A sculpture of the euro stands in front of the former European Central Bank in Frankfurt, Germany, July 13, 2022. /CFP

The U.S. dollar recoiled from recent peaks in Asia on Friday as a hawkish rate hike from the European Central Bank (ECB) lifted the euro and investors looked to U.S. inflation data early next week.

Profit-taking after a sharp extension of the dollar's long rally also took hold and the pullback was broad. The Aussie, kiwi, sterling and yen were all headed for their best daily jumps in a month and the dollar index looked set for its first weekly loss in four weeks.

The euro rose 0.8 percent to $1.0072. The Aussie rose 1.2 percent to $0.6834. Sterling rose 0.8 percent to $1.1590, repairing a modest dip made after the death of Queen Elizabeth.

The yen rose about 0.9 percent, helped by Bank of Japan (BOJ) Governor Haruhiko Kuroda joining a chorus of policymakers voicing discomfort over sharper falls in the yen this week.
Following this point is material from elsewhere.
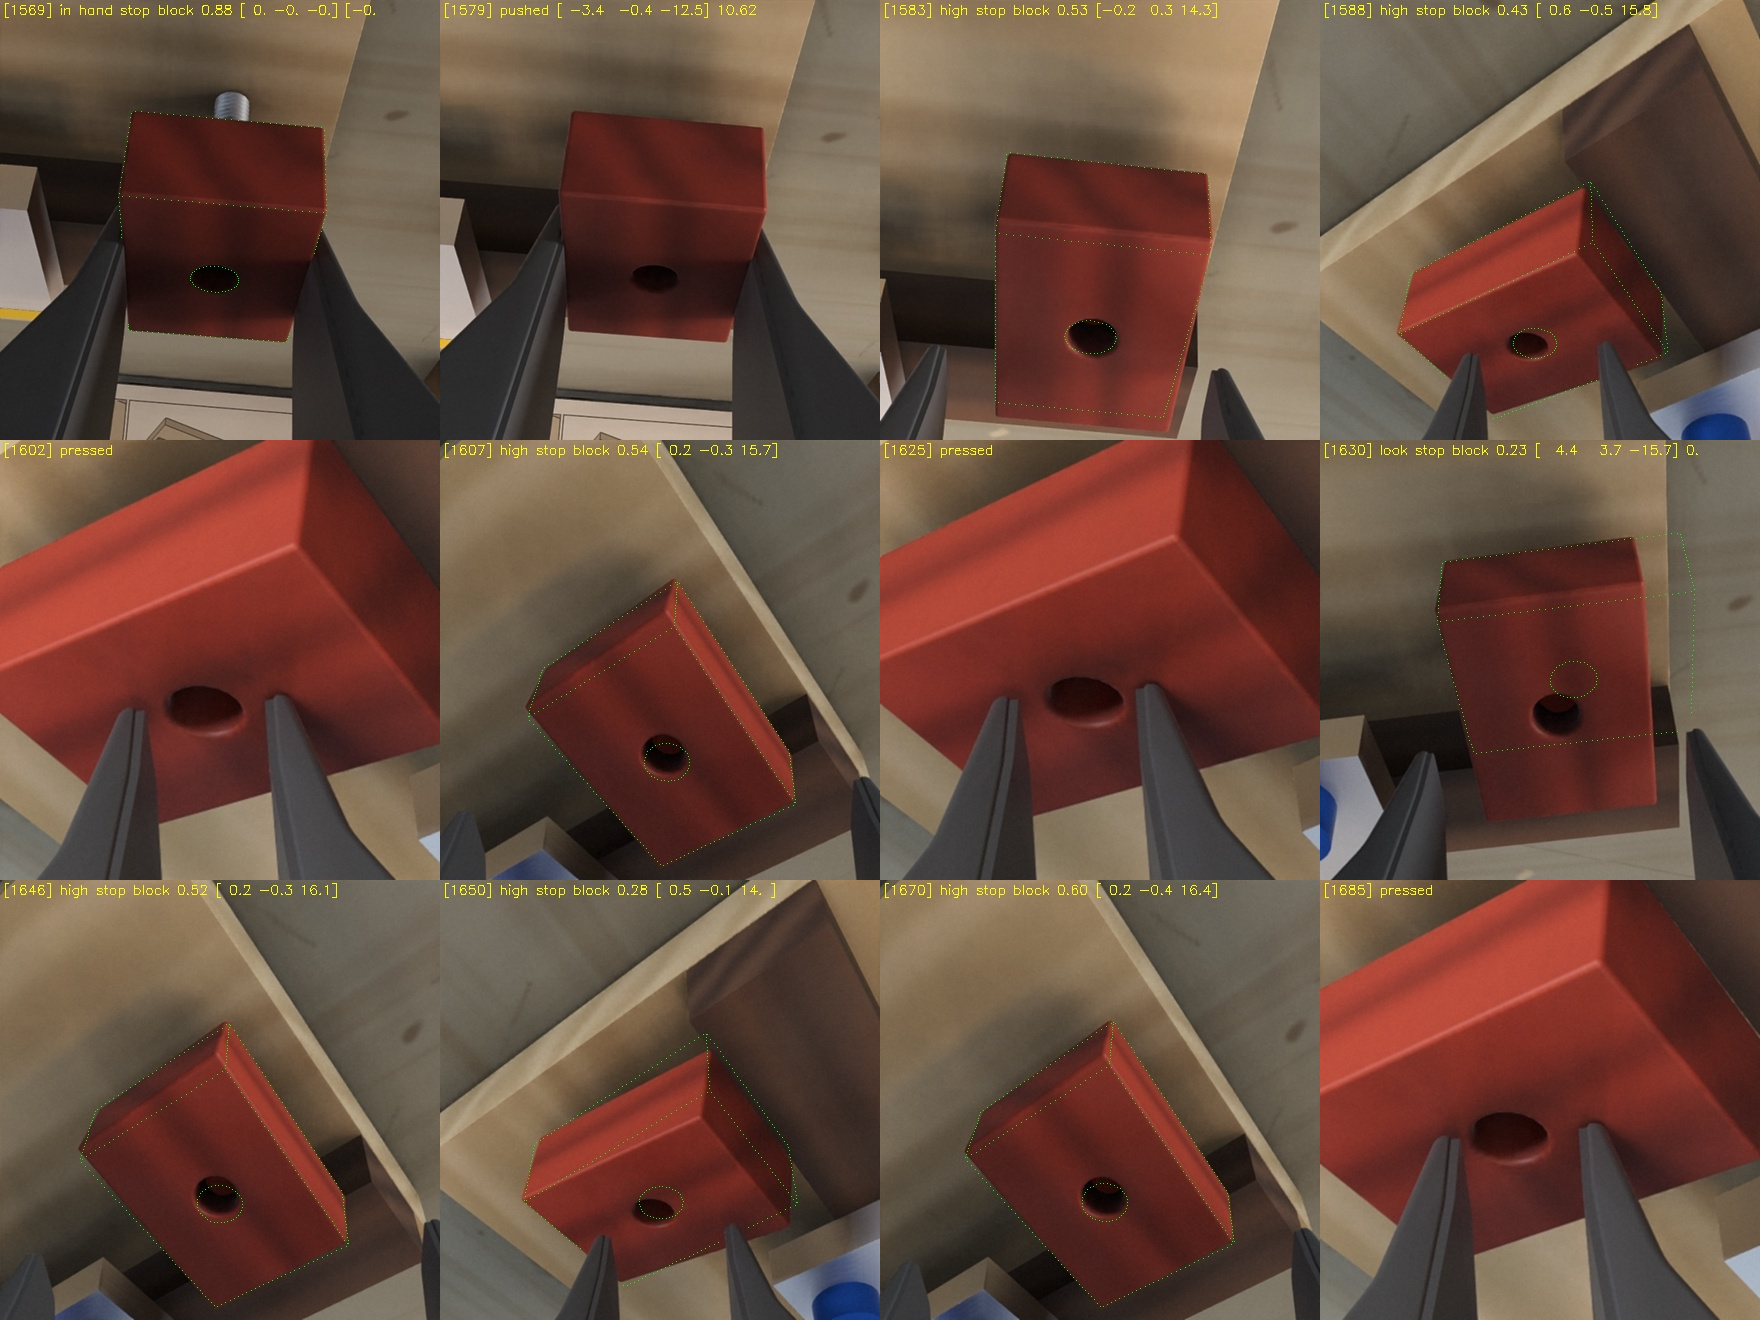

"The market is now positioning ahead of the U.S. CPI release next Tuesday, where the expectations are for a softer headline print," said Charu Chanana, a market strategist at Saxo Capital Markets in Singapore.

"With the Federal Reserve having a unified hawkish voice lately, any downside surprise could result in a big move."

U.S. Federal Reserve Chair Jerome Powell's speech at a Cato Institute conference on Thursday reaffirmed the central bank's aggressive stance against inflation and markets are pricing in an 85 percent chance of a 75 basis point (bps) hike this month.

The ECB was perhaps surprisingly hawkish in promising further hikes after raising its key interest rate by an unprecedented 75 bps on Thursday.

The U.S. dollar index last traded 0.66 percent lower at 108.88, after scaling a 20-year high of 110.79 earlier in the week. It is heading for a weekly drop of 0.7 percent.

Even beaten-down cryptocurrencies advanced at the dollar's expense, with bitcoin back above $20,000 and up 5 percent.

The recent pace of the dollar's ascent has left policymakers uncomfortable, particularly in Japan, as the policy divergence between BOJ's ultra-dovish stance and the Fed is proving too stark to be ignored and is pummeling the yen.

BOJ Governor Kuroda said on Friday he discussed currency market moves at a meeting with Prime Minister Fumio Kishida, and warned that rapid yen moves were undesirable.

The comments came after the yen bottomed at a 24-year low of 144.99 per dollar on Wednesday. It is down nearly 2 percent for the week, and on track for four straight weekly losses.

"It seems to us that the BOJ has worked itself into a corner, and now is finding it very difficult to get out of it," said Rodrigo Catril, a currency strategist at National Australia Bank.

Friday's jump in the Aussie was enough to help it head toward a meager weekly gain and to leave the kiwi's weekly loss negligible. Sterling eyed a weekly rise of 0.6 percent.